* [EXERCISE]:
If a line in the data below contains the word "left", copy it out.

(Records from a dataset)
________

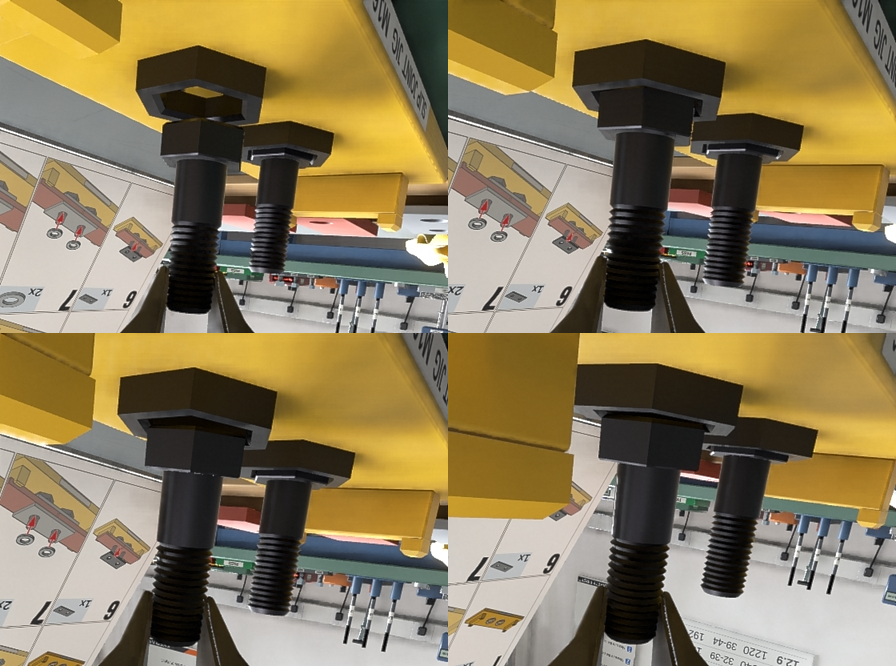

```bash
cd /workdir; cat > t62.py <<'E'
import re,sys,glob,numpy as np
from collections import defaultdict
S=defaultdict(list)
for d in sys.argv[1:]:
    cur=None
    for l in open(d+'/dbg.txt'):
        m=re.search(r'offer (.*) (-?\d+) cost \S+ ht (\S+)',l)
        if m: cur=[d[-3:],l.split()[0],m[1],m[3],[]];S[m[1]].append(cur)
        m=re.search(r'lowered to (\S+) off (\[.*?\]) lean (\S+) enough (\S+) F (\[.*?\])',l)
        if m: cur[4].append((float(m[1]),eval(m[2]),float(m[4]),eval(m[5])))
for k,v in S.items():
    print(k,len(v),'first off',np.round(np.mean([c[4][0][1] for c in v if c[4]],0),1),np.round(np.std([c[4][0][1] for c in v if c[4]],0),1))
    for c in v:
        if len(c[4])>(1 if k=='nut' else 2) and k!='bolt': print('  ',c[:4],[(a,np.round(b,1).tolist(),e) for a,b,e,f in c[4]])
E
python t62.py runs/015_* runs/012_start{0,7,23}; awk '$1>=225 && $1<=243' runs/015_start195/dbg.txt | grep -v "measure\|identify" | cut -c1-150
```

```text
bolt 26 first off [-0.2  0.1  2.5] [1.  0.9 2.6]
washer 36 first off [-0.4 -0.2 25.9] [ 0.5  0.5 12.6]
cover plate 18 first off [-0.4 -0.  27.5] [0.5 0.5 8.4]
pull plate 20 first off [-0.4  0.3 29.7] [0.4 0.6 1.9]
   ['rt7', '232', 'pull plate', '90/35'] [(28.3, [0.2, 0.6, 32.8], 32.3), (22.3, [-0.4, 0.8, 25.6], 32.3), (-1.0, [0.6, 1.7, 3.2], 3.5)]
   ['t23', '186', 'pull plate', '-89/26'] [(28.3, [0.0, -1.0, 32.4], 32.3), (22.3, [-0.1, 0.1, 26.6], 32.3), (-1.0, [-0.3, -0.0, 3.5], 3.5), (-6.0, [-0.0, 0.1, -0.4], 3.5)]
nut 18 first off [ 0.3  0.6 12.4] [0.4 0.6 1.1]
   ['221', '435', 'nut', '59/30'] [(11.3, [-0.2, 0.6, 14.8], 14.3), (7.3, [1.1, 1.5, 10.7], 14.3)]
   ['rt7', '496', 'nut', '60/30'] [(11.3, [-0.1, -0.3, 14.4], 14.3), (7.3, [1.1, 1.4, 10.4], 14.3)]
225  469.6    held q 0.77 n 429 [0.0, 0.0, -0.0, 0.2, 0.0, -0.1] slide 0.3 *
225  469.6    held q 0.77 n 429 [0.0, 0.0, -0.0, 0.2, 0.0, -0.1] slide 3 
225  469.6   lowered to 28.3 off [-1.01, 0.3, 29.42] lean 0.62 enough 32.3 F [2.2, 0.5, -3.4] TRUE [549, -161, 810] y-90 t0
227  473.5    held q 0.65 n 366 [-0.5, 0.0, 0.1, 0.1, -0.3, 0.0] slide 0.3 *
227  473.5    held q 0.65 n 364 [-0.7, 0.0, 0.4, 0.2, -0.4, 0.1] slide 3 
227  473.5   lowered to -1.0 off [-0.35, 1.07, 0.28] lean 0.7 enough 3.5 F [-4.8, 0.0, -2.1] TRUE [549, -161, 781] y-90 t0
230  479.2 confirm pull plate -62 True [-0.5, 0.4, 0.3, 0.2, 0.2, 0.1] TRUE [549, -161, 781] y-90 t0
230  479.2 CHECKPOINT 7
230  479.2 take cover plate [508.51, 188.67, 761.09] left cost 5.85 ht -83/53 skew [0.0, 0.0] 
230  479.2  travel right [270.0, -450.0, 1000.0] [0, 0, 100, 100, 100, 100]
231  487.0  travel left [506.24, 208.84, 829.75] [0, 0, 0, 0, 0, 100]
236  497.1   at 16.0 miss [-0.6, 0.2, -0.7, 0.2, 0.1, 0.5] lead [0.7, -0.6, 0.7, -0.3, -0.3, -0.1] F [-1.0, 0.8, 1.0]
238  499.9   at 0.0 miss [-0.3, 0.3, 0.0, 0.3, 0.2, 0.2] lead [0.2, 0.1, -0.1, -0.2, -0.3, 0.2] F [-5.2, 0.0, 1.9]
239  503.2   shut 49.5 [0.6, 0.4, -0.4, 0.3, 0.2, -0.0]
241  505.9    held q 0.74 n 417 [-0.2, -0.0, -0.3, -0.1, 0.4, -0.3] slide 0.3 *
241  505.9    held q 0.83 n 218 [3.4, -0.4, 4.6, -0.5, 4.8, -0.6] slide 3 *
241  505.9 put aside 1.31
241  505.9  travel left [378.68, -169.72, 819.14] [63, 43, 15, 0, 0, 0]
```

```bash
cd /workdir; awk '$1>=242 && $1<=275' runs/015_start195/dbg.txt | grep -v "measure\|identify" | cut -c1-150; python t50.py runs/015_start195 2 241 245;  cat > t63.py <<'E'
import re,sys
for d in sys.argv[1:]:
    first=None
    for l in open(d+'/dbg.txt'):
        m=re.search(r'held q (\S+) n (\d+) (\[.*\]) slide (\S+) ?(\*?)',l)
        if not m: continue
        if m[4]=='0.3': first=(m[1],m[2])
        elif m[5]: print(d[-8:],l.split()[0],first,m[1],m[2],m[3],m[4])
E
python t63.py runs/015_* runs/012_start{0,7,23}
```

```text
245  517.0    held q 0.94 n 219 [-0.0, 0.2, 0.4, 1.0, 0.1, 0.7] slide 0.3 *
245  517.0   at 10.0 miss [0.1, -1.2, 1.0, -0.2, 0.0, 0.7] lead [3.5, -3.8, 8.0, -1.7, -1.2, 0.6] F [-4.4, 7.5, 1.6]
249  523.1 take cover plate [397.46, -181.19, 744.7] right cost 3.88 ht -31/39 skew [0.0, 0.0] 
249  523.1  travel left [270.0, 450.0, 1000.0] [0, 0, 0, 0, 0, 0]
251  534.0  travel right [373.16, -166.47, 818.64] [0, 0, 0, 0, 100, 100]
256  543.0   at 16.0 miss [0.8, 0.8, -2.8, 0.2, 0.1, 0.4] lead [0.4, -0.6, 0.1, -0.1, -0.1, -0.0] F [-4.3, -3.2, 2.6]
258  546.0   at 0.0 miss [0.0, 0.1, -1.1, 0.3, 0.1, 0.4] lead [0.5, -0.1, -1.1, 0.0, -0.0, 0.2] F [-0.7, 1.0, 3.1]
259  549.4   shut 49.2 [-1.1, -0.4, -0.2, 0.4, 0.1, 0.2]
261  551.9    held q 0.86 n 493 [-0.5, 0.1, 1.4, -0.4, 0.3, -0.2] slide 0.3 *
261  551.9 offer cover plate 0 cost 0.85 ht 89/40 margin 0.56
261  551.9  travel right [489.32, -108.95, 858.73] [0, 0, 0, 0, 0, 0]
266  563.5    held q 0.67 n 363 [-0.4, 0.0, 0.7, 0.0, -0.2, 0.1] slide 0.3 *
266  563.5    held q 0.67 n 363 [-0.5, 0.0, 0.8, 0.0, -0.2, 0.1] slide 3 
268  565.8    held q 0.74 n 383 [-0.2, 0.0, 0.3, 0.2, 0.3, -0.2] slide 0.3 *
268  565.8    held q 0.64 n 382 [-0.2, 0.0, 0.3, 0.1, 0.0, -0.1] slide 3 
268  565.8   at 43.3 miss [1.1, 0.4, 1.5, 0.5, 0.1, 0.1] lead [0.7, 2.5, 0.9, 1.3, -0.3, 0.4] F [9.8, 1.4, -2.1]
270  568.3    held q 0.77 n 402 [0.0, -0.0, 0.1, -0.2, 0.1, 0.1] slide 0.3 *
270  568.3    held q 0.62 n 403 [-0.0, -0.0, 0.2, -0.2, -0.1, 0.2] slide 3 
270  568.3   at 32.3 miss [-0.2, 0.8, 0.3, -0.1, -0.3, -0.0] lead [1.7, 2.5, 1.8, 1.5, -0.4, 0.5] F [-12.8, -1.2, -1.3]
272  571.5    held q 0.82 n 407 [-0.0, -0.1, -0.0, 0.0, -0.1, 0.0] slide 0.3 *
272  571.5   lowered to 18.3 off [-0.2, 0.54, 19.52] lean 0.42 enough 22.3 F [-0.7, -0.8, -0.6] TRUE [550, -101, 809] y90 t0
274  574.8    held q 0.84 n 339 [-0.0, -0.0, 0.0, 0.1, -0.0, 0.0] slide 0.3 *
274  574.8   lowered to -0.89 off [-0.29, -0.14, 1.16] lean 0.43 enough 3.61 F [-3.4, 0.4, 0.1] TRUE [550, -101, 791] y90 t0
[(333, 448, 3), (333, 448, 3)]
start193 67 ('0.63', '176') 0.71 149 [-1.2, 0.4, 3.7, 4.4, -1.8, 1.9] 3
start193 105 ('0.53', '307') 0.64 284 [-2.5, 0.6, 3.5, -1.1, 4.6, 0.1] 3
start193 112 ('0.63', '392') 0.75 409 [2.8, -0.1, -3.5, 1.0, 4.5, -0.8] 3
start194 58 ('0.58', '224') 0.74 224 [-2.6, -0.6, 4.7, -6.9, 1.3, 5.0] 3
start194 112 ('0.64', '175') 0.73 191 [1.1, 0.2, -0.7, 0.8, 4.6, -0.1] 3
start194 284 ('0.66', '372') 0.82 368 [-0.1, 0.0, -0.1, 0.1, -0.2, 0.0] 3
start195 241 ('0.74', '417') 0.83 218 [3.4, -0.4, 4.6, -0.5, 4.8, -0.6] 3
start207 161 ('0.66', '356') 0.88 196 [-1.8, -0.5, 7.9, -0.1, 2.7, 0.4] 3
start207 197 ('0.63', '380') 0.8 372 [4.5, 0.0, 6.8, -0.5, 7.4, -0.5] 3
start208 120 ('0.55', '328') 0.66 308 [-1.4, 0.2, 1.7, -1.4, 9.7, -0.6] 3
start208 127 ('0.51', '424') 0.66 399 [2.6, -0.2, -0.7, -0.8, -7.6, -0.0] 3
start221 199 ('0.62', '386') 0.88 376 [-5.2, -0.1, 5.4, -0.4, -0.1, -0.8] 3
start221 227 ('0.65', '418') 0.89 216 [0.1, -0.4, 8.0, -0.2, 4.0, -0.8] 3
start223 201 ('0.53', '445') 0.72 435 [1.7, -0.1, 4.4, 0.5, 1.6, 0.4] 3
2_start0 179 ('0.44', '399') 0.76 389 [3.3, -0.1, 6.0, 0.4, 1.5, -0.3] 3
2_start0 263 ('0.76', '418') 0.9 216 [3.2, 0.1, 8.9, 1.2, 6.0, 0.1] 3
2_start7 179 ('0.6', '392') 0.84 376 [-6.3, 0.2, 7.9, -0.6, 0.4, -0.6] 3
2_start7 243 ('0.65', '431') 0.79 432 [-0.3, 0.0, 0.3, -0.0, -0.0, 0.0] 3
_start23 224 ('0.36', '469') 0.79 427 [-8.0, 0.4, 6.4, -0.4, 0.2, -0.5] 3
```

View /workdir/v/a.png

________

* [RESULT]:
230  479.2 take cover plate [508.51, 188.67, 761.09] left cost 5.85 ht -83/53 skew [0.0, 0.0] 
231  487.0  travel left [506.24, 208.84, 829.75] [0, 0, 0, 0, 0, 100]
241  505.9  travel left [378.68, -169.72, 819.14] [63, 43, 15, 0, 0, 0]
249  523.1  travel left [270.0, 450.0, 1000.0] [0, 0, 0, 0, 0, 0]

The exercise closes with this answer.